The evidence adduced at the deposition also showed that Ronald had a

history of neck and back injuries predating the accident at issue. Ronald

admitted that he suffered neck and back injuries on several occasions prior to

the accident and that he experienced chronic neck and back pain for nearly

two decades. Throughout the years, Ronald has undergone various treatments

and surgical procedures on his neck and back in an attempt to alleviate his

pain. In fact, several hours before the accident, Ronald was seen at the

Rothman Institute and was given a prescription for oxycodone to treat the

pain in his neck and back.

-3- J-A16006-20

Following Ronald’s deposition, Shull and her parents filed a motion for

partial summary judgment on the Bentons’ claim for non-economic damages

under the MVFRL. In their motion, they argued that, since there was no expert

medical report showing that Ronald sustained a serious injury, the Bentons

were barred from recovering non-economic damages. The trial court held a

hearing and granted the motion. Accordingly, the Bentons were precluded

from presenting any testimony or evidence related to any non-economic

damages at trial.

Shortly thereafter, Shull and her parents filed a motion for summary

judgment on the Bentons’ remaining claim for economic damages. They

argued that the economic damages claim should be dismissed as it was

entirely dependent upon the claim for non-economic damages, which had

already been disposed of by the trial court. The trial court agreed, and entered

an order granting the summary judgment motion and dismissing the Bentons’

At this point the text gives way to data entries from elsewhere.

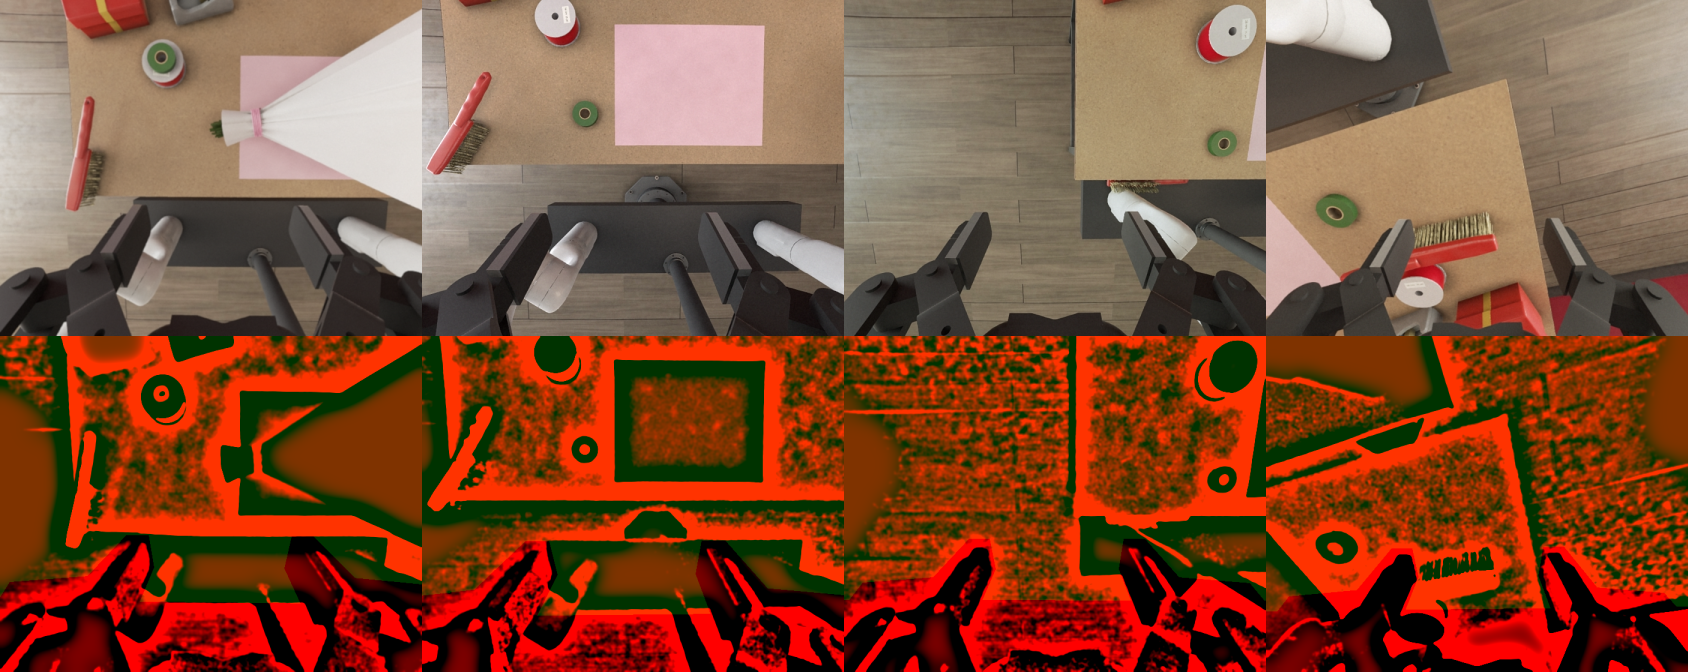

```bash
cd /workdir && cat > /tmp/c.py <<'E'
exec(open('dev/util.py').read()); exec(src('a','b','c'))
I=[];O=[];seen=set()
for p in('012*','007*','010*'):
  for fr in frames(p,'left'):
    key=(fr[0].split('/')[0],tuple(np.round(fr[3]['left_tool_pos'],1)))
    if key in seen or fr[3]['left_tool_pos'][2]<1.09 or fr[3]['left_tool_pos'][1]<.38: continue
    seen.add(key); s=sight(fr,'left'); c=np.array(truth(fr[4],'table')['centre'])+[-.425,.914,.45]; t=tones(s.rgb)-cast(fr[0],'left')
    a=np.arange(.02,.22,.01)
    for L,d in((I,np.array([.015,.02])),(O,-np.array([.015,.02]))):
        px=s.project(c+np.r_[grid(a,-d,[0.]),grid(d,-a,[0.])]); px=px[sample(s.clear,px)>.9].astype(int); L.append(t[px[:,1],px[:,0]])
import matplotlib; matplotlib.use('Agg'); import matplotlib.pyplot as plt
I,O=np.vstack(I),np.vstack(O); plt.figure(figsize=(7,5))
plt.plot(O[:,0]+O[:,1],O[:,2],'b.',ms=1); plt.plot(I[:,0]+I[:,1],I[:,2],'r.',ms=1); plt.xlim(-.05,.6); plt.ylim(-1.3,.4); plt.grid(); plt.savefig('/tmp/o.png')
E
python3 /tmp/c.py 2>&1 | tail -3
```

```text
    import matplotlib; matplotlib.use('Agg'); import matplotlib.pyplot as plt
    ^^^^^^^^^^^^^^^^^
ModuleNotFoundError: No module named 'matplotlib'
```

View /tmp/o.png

civil action with prejudice. This timely appeal followed.

On appeal, the Bentons raise the following issues for our review:

1. [Whether] the lower court erred in granting partial summary judgment where the evidence introduced showed there was a genuine issue of material fact as the medical evidence uniformly stated the accident exacerbated [Ronald Benton’s] pre-existing condition, there was a marked increase in pain as a result of the accident . . . and there was medical evidence that opined that [Ronald’s] current condition was caused by the motor vehicle accident?

2. [Whether] the lower court err[ed] in granting summary judgment and dismissing the complaint with prejudice when the court incorrectly held the preclusion of the claim for non-economic

-4- J-A16006-20

damages did not preclude plaintiff from asserting a claim for economic damages as pursuant to 75 Pa.C.S.A § 1705 (d), a person who elects the limited tort alternative remains eligible to seek compensation for economic loss?

Appellant’s Brief, at 5.

In their first issue, the Bentons argue the trial court erred in granting

partial summary judgment on their claim for non-economic damages. We

disagree.

We review a challenge to the entry of summary judgment as follows:

[We] may disturb the order of the trial court only where it is established that the court committed an error of law or abused its discretion. As with all questions of law, our review is plenary.

In evaluating the trial court’s decision to enter summary judgment, we focus on the legal standard articulated in the summary judgment rule. See Pa.R.C.P. Rule 1035.2. The rule states that where there is no genuine issue of material fact and the moving party is entitled to relief as a matter of law, summary judgment may be entered. Where the nonmoving party bears the burden of proof on an issue, he may not merely rely on his pleadings or answers in order to survive summary judgment.